352. The Technology Agreement further provides that…Apple may not position icons for non- Microsoft browsing software on the desktop of new Macintosh PC systems or Mac OS upgrades. Moreover, the agreement states that “Apple will not be proactive or initiate actions to encourage users to swap out Internet Explorer for Macintosh.” Both Apple and Microsoft read this term to prohibit Apple from promoting non-Microsoft browsing software….

355. Apple increased its distribution and promotion of Internet Explorer not because of a conviction that the quality of Microsoft’s product was superior to Navigator’s, or that consumer demand for it was greater, but rather because of the in terrorem effect of the prospect of the loss of Mac Office.
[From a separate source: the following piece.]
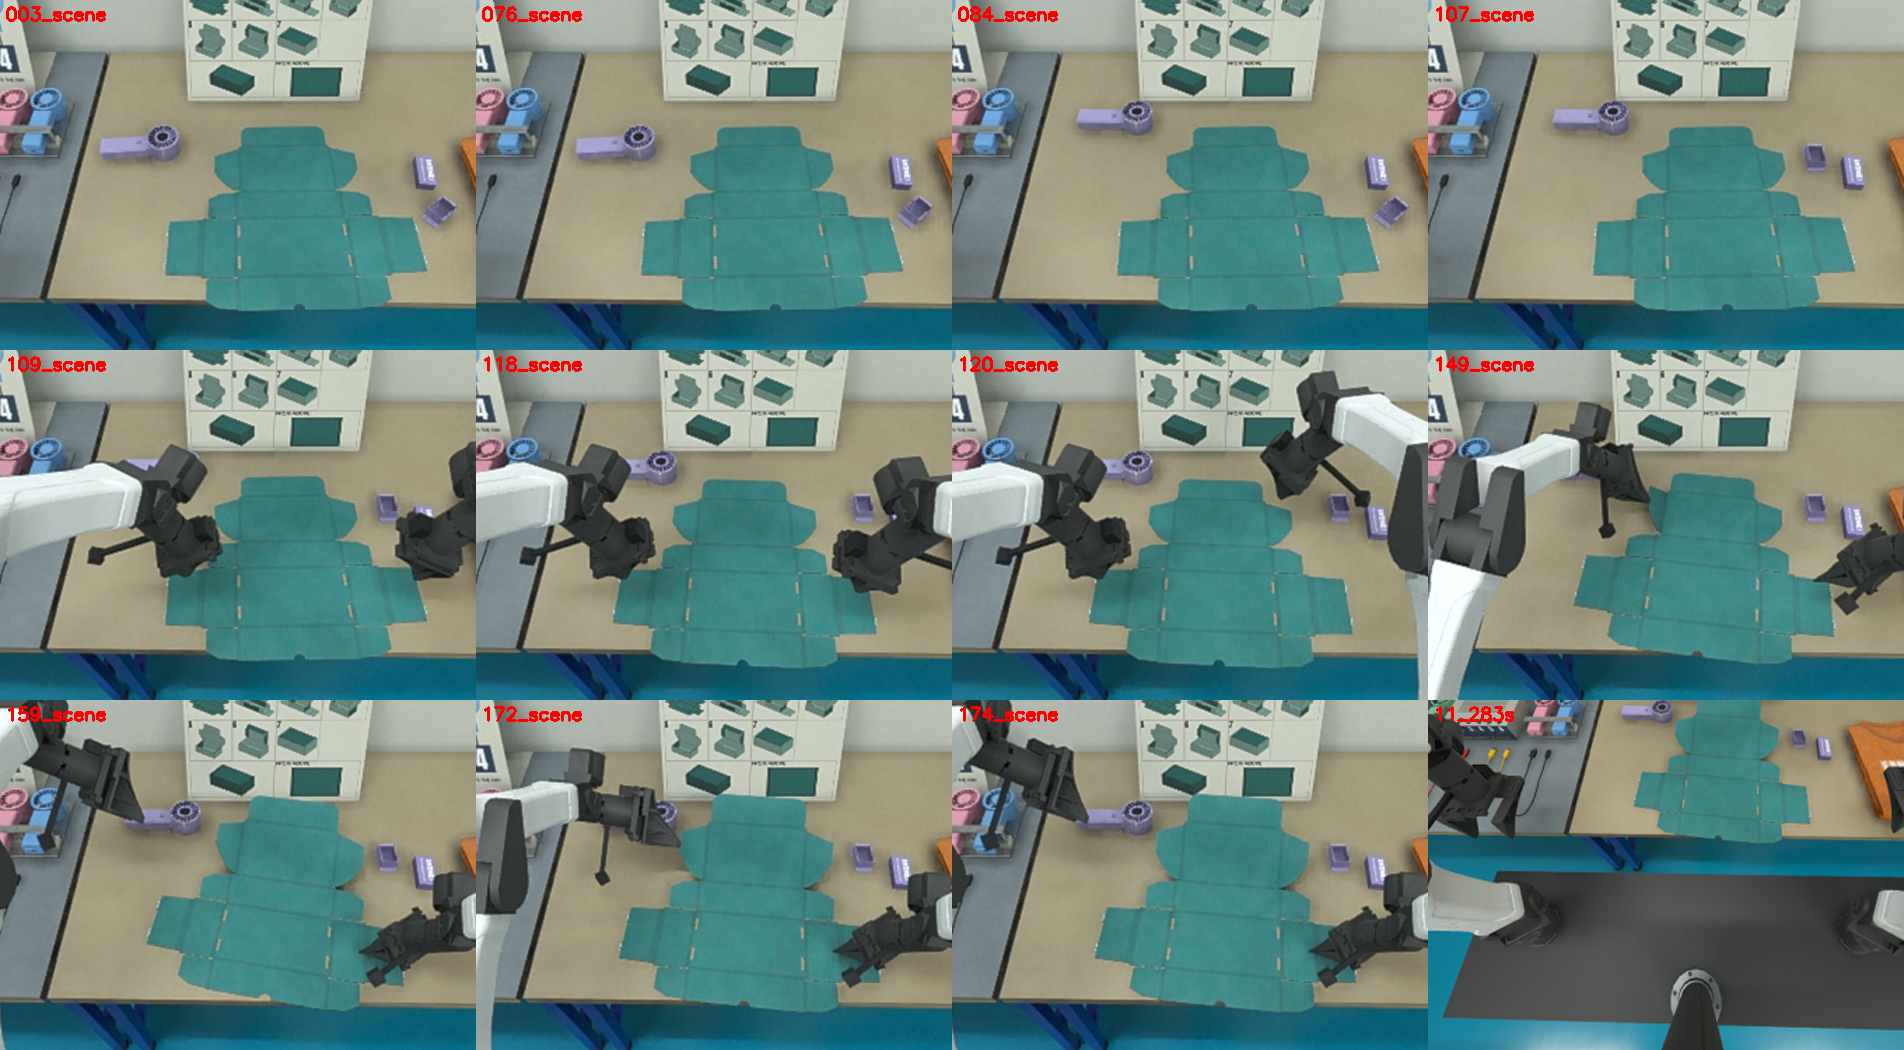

To be blunt, Microsoft threatened to refuse to sell a profitable product to Apple, a product in whose development Microsoft had invested substantial resources, and which was virtually ready for shipment. Not only would this ploy have wasted sunk costs and sacrificed substantial profit, it also would have damaged Microsoft’s good­will among Apple’s customers, whom Microsoft had led to expect a new version of Mac Office. The predominant reason Microsoft was prepared to make this sacrifice, and the sole reason that it required Apple to make Internet Explorer its default browser and restricted Apple’s freedom to feature and promote non-Microsoft browsing software, was to protect the applications barrier to entry…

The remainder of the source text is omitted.